Hannah Borowski kennt man als Leser schon aus Schröders Buch "Junge Frau, am Fenster stehend, Abendlicht, blaues Kleid". Jetzt meldet sich überraschend Hannahs Vaters Martin bei ihr. Dieser war all die Jahre abwesend in ihrem Leben. Verständlicherweise ist Hannah skeptisch gegenüber dieser Kontaktaufnahme und dem Eingliederungsversuch in Martins Familie.
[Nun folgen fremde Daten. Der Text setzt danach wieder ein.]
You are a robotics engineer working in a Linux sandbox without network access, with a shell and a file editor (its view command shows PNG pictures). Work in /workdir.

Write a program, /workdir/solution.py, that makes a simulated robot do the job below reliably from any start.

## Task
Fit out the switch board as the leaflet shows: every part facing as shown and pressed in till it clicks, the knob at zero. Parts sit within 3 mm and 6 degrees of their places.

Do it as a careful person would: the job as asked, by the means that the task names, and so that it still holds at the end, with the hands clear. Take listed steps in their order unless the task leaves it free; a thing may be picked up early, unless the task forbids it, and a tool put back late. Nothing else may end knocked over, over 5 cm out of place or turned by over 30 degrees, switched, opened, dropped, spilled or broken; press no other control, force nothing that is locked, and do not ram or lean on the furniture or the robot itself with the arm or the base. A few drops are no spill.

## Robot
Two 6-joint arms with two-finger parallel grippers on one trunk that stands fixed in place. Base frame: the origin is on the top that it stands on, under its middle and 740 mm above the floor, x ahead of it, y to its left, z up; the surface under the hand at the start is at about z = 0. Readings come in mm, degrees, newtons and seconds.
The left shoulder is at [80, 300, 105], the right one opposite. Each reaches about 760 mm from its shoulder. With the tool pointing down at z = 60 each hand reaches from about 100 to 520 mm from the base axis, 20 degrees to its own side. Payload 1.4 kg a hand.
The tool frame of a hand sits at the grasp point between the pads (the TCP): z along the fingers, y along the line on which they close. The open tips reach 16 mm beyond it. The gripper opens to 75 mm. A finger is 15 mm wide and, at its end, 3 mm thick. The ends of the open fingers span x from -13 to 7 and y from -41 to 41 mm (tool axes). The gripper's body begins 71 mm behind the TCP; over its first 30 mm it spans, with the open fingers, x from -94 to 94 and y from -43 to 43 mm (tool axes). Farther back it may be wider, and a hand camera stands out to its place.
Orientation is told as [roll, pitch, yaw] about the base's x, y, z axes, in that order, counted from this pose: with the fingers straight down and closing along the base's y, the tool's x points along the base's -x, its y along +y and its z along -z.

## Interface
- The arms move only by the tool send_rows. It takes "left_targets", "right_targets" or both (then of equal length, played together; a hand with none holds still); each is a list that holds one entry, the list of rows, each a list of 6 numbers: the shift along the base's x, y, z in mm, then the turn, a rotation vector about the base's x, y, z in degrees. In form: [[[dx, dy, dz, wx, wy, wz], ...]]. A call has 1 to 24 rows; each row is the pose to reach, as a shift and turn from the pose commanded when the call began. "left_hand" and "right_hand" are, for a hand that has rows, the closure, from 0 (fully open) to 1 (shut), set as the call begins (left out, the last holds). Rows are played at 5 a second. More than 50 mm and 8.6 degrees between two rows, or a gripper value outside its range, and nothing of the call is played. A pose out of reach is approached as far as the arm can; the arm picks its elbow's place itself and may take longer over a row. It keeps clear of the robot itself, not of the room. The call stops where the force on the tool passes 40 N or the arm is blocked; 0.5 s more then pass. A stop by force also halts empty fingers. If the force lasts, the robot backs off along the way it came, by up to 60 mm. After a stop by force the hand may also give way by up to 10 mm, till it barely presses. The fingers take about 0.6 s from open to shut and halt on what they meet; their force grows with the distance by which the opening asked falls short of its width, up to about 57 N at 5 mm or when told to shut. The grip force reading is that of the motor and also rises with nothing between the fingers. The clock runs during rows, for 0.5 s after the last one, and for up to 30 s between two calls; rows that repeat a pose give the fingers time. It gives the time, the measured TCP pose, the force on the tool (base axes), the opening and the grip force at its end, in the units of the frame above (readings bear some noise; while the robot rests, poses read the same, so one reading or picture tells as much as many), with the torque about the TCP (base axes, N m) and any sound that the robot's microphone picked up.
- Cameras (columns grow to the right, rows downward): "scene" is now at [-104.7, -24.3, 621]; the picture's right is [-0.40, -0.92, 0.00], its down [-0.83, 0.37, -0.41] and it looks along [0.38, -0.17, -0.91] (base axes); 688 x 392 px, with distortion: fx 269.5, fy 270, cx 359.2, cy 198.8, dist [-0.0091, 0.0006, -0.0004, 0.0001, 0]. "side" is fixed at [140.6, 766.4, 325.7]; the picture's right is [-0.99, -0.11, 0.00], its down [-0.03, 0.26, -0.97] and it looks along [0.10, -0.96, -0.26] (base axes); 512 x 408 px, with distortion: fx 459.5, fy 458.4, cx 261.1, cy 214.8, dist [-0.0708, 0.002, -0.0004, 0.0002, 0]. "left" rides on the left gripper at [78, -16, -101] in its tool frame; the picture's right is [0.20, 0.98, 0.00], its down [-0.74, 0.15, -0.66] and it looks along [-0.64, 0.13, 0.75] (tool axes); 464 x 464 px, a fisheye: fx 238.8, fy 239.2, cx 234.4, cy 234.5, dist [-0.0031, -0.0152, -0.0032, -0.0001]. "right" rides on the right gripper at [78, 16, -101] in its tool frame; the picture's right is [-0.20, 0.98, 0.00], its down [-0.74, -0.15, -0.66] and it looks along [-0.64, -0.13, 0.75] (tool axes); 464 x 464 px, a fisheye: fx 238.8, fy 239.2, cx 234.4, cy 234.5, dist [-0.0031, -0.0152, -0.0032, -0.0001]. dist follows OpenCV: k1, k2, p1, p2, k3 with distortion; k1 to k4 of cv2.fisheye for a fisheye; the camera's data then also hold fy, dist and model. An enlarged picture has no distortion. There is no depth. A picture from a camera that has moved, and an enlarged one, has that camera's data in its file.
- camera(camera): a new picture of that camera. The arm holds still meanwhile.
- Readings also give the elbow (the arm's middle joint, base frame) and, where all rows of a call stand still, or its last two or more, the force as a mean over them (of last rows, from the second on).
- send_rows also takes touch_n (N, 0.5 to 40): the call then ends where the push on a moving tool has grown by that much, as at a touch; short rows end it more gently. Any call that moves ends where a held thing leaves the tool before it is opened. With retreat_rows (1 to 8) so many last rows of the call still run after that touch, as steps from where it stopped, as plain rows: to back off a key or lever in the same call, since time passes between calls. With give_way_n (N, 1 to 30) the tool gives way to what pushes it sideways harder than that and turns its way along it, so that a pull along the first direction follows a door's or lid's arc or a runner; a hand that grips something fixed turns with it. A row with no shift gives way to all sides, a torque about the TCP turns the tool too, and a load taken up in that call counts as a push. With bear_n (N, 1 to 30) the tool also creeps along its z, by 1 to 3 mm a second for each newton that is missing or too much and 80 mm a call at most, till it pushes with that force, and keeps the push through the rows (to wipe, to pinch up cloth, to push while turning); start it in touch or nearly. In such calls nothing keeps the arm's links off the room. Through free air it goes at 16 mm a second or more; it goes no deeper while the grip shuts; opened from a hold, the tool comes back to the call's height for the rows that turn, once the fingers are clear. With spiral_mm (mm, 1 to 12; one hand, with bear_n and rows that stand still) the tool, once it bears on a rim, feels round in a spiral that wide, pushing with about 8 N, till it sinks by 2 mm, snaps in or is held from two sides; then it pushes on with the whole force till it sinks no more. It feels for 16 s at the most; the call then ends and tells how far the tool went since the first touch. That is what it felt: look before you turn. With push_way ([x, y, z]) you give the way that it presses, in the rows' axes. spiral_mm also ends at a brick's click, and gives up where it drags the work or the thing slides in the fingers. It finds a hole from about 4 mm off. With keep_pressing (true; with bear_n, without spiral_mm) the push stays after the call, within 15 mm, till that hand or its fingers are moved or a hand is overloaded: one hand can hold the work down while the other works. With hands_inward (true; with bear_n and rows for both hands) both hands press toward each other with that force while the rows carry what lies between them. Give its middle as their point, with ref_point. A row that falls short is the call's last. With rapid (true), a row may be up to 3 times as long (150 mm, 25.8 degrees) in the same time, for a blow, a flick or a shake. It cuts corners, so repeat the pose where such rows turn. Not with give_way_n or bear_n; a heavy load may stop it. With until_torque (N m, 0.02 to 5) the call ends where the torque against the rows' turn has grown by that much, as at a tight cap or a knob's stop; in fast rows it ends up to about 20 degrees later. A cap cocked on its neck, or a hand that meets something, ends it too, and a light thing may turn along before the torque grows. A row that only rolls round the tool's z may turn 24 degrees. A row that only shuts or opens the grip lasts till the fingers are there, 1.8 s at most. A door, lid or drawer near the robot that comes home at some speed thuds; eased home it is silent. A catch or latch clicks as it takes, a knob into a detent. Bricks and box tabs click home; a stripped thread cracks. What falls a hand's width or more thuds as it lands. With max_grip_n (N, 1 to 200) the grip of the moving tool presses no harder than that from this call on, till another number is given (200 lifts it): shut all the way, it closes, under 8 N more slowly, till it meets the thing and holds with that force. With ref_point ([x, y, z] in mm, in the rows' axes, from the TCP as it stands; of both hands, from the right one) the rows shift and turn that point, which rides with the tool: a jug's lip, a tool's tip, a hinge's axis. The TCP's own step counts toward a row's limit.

Parallel dazu wird die Geschichte von Marlen erzählt. Diese entkommt als junges Mädchen dem Demminer Massenselbstmord und findet im Haus von Wilma Engels eine neue Familie. Wilma ist Künstlerin, ihr Mann Jon Engels ein bekannter Maler in Güstrow, von dem es nach dem 2. Weltkrieg zunächst keine Information über seinen Verbleibt gibt. Zusammen mit Jons altem Kindermädchen Burgel meistern die drei Frauen nicht nur die Nachkriegsjahre, sondern richten sich in der aufstrebenden DDR ein Leben ein. Doch mit den Jahren wird das von Wilma auferlegte Leben für Marlen zu einengend, sie möchte ein eigenständigeres und selbstbestimmteres Leben führen. Aus Pflichtgefühl stellt sie aber ihre Wünsche und Sehnsüchte hinten an.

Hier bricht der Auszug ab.